Here is a top trace while it was running -
virt rss
464975 kellma02 20 0 19.5g 19.5g 1492 S 0.0 90.8 0:05.39 x <-- orig pid
464975 kellma02 20 0 19.5g 19.5g 1492 S 0.0 90.8 0:05.39 x
465158 kellma02 20 0 19.5g 19.5g 0 R 65.9 90.8 0:00.27 x <-- first new fork, same large rss
464975 kellma02 20 0 19.5g 19.5g 1492 S 4.9 90.8 0:05.41 x
465157 kellma02 20 0 19.5g 19.5g 0 S 0.0 90.8 0:00.00 x
465158 kellma02 20 0 19.5g 19.5g 0 R 99.9 90.8 0:00.67 x <-- second new fork, same large rss
464975 kellma02 20 0 19.5g 19.5g 1488 S 0.0 90.8 0:05.41 x
465157 kellma02 20 0 19.5g 19.5g 0 S 0.0 90.8 0:00.00 x
465158 kellma02 20 0 19.5g 19.5g 0 R 99.9 90.8 0:01.07 x
464975 kellma02 20 0 19.5g 19.5g 1488 S 0.0 90.8 0:05.41 x

If I run it with just a little more memory allocated then I get OOMs.

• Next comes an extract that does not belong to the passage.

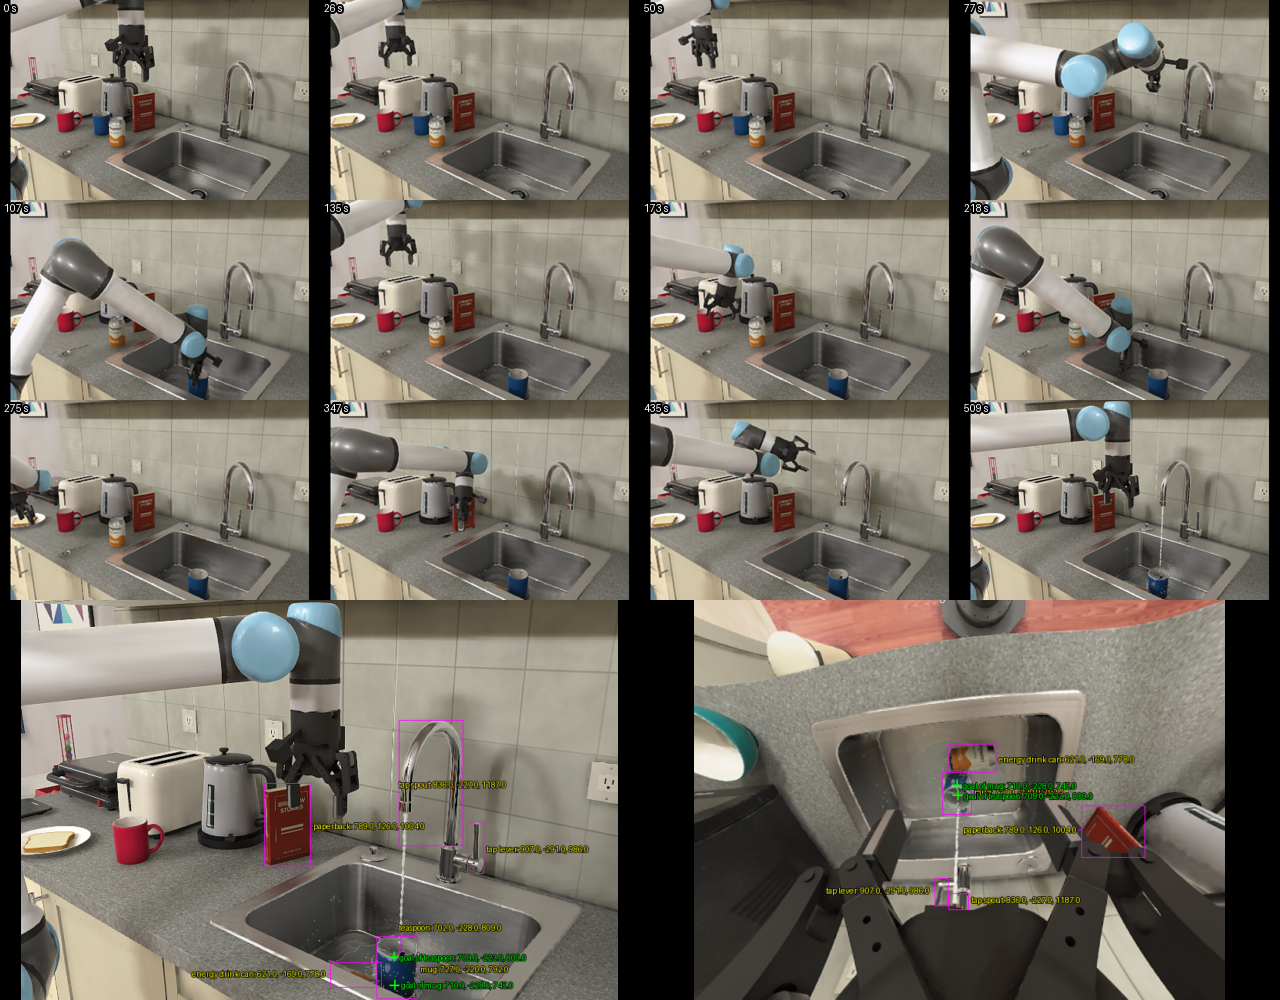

If I run the vfork() + exec(gcore) with same mem size, it writes out the large core file and continues on without an OOM.

I am a little concerned the forks will end up causing a thor worker to get OOM killed before a core can get written, unless we trigger the core when memory is not that tight or we have a lot of swap space.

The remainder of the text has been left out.